The European Association of Electrical Contractors, represented by Secretary General Giorgia Concas, claimed that to design and deliver the most appropriate up-to-date energy solutions for both infrastructure and buildings they need appropriate digital skills, urging the Member States to find a way to offer them digital trainings.

The European Energy Retailers, represented by their President Michele Governatori, remarked their important role of collecting timely information of energy consumption thanks to digital instruments (such as up-to-date meters) and its consequent use in order to raise customer awareness about the scarcity of energy.    
In fact, showing citizens their consumption habits make them understand both the value of the service and the value of the commodity, stimulating them to optimize their energy consumption habits.

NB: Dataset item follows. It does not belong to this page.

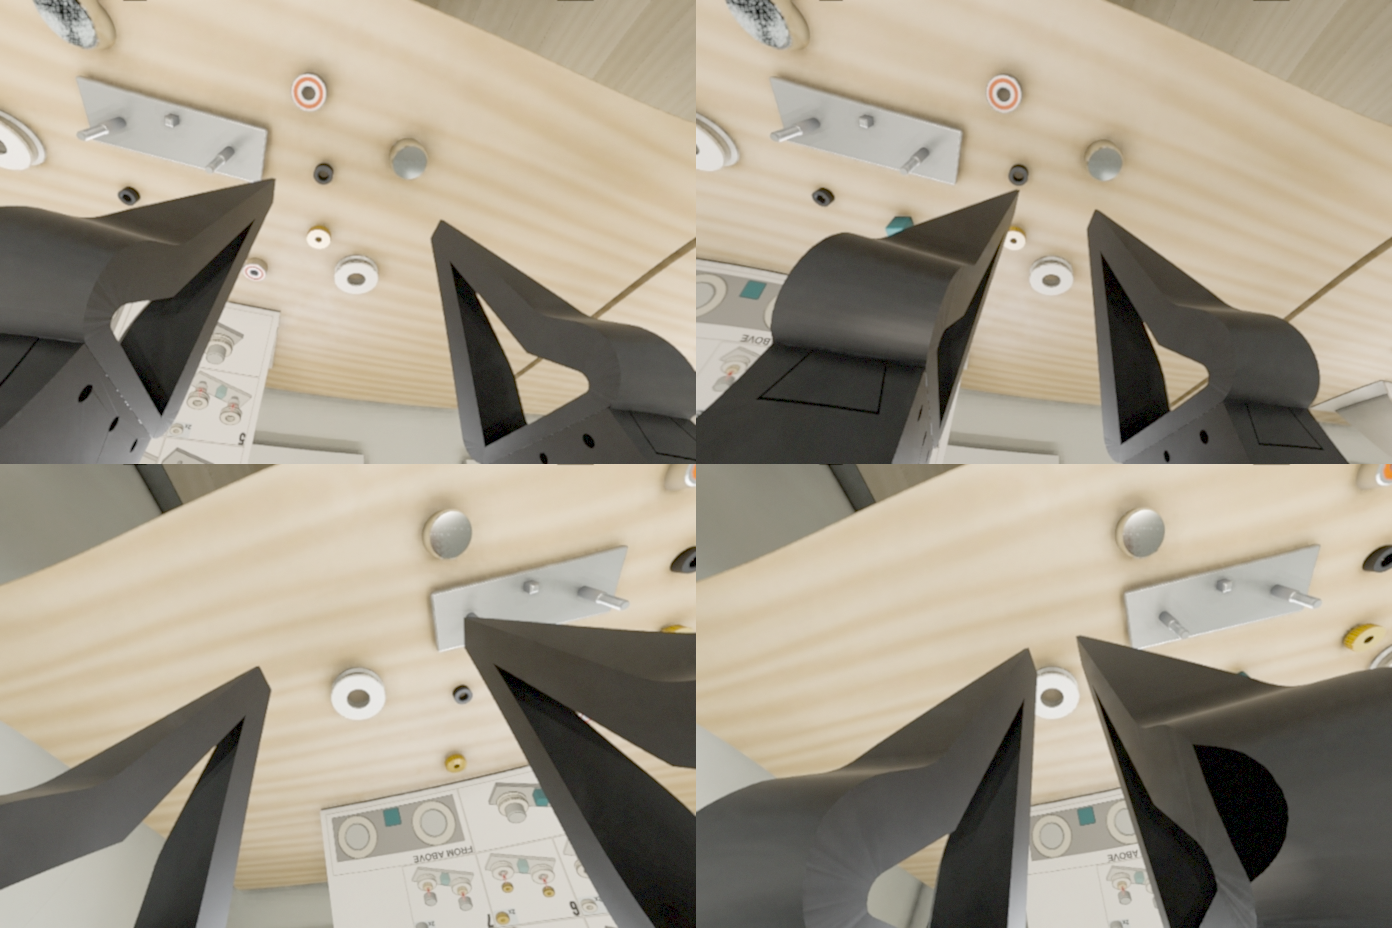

Finally Leah Charpentier (Head of European Regulatory Affairs & Government Relations, First Solar) pointed out that solar electricity already exists on digital scale - unlike traditional electricity – although, right now, “the way we produce solar energy is not as effective as it could be”.
In fact there is too much loss of clean energy because  the one in excess does not enter in a grid due to the absence of connectivity between buildings. 

Installing solar panels on buildings and connecting them to the distribution and transmission grids can provide ancillary services, empower citizens and create flexibility for this source, capable to respond on variable market needs. Indubitably, such level of integration can only be achieved with digitalization. 

Showing the real value of energy

New digital technologies have the potential to reshape, modernize and transform Europe energy system, making it sustainable and climate-neutral; in this process, energy efficiency is essential and needs to play a leading role in sustainable energy transition.  

Digitalization is an enabler of energy savings and now the technology is ready and must be applied in concrete to solve the energy optimization and sustainability problems that our society has,  bringing to life the European Commission’s Clean Energy Package and heading towards a  decarbonised economy in the next decades.

Finally, as Adrian Joyce stated, we should show to the European citizens the real value of energy so that they will consume more cautiously. In fact, all energy is precious and, whatever the source, we must be very responsible about the use we do with it.